Saturday, October 3, 2009

Epicranial chip to be introduced to U.S. and NATO troops

December 5, 2009 – Brussels and Washington D.C

By Asperal Xavier, with Jody Blankenship

A letter of understanding as been executed between NATO high command, the U.S. Defense Department Office of Procurement and Silicon Valley-based Epitor to test Epitor’s new MicroView chip in active duty soldiers. The MicroView chip monitors the vital signs of soldiers in the field, as well as provides GPS positioning of individual troops. The Epitor MicroView chip is permanently implanted into the exoskeleton of a person’s skull. The chip used by the military is approximately 1.8 centimeters square and .2 millimeters thick.

U.S. Defense Dept spokesperson Major Dan Fields stated, “This technology will allow individual monitoring of general health as well as potential combat fatigue in soldiers, and allow early intervention when needed to ‘decompress’ the individual situation. An individual’s temperature, blood pressure as well as other bodily measurements will be easily monitored. An enhanced version, already developed will allow two-way bio-feedback functionality whereby physicians monitoring individuals can “push” appropriately prescribed brain wave patterns to relieve an individual’s stress or anxiety.”

One government official who wished to remain anonymous stated, “This has huge potential to roll out to the general public as a health monitoring tool. Individuals would give their personal physicians access to their chip’s code and physicians would be able to monitor their patients without actually seeing them. The most effective initial use would be in high-risk patients, starting at birth, high-risk occupations, and “sensitive” government employees, although I understand that this has already been implemented throughout most worldwide “intelligence” organizations.”

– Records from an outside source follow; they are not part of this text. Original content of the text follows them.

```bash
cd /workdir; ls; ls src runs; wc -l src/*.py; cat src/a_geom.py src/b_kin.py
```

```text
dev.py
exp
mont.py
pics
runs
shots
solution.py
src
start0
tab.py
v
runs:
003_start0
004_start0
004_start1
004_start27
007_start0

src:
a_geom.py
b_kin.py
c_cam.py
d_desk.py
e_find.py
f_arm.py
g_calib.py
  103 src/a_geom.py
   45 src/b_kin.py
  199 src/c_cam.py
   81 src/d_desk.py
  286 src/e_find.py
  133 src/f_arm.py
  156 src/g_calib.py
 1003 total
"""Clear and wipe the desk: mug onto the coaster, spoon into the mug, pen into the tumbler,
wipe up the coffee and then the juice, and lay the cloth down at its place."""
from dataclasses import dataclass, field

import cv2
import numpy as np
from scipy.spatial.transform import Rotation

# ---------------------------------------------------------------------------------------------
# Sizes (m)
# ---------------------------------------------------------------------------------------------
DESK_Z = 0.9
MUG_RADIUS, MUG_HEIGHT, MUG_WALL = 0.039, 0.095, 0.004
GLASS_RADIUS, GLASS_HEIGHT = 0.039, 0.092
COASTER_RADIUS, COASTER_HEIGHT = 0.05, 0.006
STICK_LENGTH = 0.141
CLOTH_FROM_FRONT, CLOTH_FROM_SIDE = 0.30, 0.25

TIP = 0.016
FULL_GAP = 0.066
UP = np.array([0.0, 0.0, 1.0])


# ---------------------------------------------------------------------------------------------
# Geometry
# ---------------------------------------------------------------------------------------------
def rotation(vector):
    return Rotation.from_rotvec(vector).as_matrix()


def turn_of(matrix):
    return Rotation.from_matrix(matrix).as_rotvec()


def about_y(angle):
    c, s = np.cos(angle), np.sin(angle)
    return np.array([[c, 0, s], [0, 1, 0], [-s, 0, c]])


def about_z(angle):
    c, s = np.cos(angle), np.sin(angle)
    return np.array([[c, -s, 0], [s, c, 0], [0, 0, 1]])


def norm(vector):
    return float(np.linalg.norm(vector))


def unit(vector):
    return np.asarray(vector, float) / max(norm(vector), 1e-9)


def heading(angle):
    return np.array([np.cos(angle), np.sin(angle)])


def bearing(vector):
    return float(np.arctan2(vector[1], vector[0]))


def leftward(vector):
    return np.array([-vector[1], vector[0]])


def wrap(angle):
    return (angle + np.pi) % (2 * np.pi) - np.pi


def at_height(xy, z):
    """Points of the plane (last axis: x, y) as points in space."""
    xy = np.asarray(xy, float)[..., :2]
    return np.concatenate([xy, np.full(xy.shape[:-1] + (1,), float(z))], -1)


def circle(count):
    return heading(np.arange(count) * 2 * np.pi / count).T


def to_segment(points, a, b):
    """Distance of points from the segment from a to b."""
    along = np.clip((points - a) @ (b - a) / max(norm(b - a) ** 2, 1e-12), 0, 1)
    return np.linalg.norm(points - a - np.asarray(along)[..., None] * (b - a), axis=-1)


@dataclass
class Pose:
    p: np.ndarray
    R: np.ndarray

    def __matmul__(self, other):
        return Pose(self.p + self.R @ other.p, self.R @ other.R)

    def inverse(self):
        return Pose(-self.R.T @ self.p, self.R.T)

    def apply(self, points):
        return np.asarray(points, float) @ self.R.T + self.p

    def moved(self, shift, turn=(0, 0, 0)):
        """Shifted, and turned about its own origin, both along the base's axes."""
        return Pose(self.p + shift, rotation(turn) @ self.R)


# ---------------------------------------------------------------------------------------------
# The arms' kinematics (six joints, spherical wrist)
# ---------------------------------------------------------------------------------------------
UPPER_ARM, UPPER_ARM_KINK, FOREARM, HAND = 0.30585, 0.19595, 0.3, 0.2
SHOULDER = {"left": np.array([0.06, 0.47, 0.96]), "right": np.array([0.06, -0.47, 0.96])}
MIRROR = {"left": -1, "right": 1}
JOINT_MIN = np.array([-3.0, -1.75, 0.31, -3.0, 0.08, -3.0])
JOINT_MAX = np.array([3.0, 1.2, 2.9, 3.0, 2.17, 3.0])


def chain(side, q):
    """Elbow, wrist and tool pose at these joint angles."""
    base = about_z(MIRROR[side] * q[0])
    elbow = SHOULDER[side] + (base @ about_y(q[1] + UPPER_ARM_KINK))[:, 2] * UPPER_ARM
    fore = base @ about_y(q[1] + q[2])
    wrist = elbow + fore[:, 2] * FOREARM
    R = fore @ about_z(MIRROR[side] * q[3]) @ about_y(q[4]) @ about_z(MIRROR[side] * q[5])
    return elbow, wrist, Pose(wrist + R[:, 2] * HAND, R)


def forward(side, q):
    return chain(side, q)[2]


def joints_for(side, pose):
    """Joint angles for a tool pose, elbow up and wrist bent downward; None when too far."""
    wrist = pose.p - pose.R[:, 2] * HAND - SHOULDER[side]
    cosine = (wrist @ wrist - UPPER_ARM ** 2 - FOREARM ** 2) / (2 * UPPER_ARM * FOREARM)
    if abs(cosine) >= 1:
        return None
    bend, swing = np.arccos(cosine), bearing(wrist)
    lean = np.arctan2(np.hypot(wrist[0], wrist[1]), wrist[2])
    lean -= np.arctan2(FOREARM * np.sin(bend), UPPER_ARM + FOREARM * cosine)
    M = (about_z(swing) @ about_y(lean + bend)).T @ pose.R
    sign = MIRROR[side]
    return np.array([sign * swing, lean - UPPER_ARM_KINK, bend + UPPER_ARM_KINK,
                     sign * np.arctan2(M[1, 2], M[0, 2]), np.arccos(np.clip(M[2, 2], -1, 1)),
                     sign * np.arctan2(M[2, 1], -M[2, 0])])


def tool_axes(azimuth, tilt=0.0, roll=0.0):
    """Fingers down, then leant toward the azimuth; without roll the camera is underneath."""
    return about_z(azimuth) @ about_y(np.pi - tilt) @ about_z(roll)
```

Epitor spokesperson Maureen Godwin stated that her company was already in negotiations with a major hospital chain to introduce the technology in high-risk newborns. Godwin stated, “I think that parents will see the overall value of the MicroView chip, not only for health-challenged children, but all children for the course of their lifetime. It brings parents a piece of mind from both a safety and a health standpoint.”

When asked if Epitor’s MicroView chip was being used by the world’s intelligence agencies, Godwin stated that the Epitor MicroView was leading edge technology and that more technologically enhanced products had already made it to the world stage. Godwin declined to state where and with whom.

Godwin did state that Epitor has tentatively reached an agreement with the world’s largest retain chain and that the Epitor MicroView chip could be available for the general public as early as January 2012.

Godwin concluded, “The Epitor MicroView product was conceived, developed and made in the U.S. with good old American know how and ingenuity.”